L’opposition de son côté, doit ajouter un peu d’eau à son vin, pour donner une chance d’avoir une atmosphère propice à toutes les discussions. Elle a dû se rendre compte que ses contestations de l’élection présidentielle de 2020, des résultats qui en sont issus, de la légalité et de la légitimité du pouvoir actuel, se sont heurtées au parapluie de l’indifférence de ceux qui régentent ce monde, qui y ont même trouvé des éléments de justification, juste du fait qu’elle n’ a pas pu modifier le rapport de force et influer sur le cours de l’histoire.

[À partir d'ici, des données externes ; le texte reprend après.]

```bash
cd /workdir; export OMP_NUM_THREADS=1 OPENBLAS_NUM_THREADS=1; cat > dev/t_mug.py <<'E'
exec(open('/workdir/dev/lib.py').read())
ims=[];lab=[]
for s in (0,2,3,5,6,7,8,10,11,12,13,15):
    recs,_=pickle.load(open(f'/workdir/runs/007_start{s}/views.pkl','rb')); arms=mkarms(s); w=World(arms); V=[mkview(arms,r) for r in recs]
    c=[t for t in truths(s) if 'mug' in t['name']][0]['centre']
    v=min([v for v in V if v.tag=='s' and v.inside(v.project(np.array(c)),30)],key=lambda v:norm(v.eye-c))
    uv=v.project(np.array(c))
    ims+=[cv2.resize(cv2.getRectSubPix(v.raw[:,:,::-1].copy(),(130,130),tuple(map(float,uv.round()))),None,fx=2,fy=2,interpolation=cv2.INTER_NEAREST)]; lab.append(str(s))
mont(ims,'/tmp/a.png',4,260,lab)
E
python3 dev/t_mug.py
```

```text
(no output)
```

A son corps défendant, elle doit se rendre à l’évidence de qui dispose de l’effectivité du pouvoir et qui représente le pays dans les instances internationales. Le reconnaitre n’est nullement un aveu de faiblesse, encore moins un renoncement à la lutte pour plus de démocratie dans le pays.
Il s’agit de jeter les bases d’échanges à même de faire évoluer les choses dans un esprit de donner et de recevoir.
C’est certain, des partisans de l’opposition et du parti au pouvoir sont remontés par la rencontre du 27 juillet parce que beaucoup estiment à tort ou à raison, que les responsables des milliers de morts de la crise de 2010 n’ont pas été punis et cela donne l’impression d’une prime à l’impunité. C’est peut-être vrai, mais au stade où se trouve le pays, une seule alternative s’offre à lui :
– Soit continuer dans les invectives, la belligérance et les affrontements (physiques)
– Soit se parler sincèrement pour laisser une chance au dialogue.
En tout état de cause, le souhait qu’on peut émettre, c’est qu’une suite soit donnée à cette rencontre. Et la prochaine devrait réunir Bédié, Gbagbo et Ouattara et plus tard l’élargir à toute la classe politique ivoirienne.
Il n’y a qu’à ce prix que les choses évolueront. Pour ce faire tout le monde doit mettre balle à terre et donner la chance à demain. Demain est certes un autre jour, mais demain arrive toujours. Et s’il y a eu un matin en Eburnie, il y aura assurément un soir et l’ivraie sera séparée du vrai.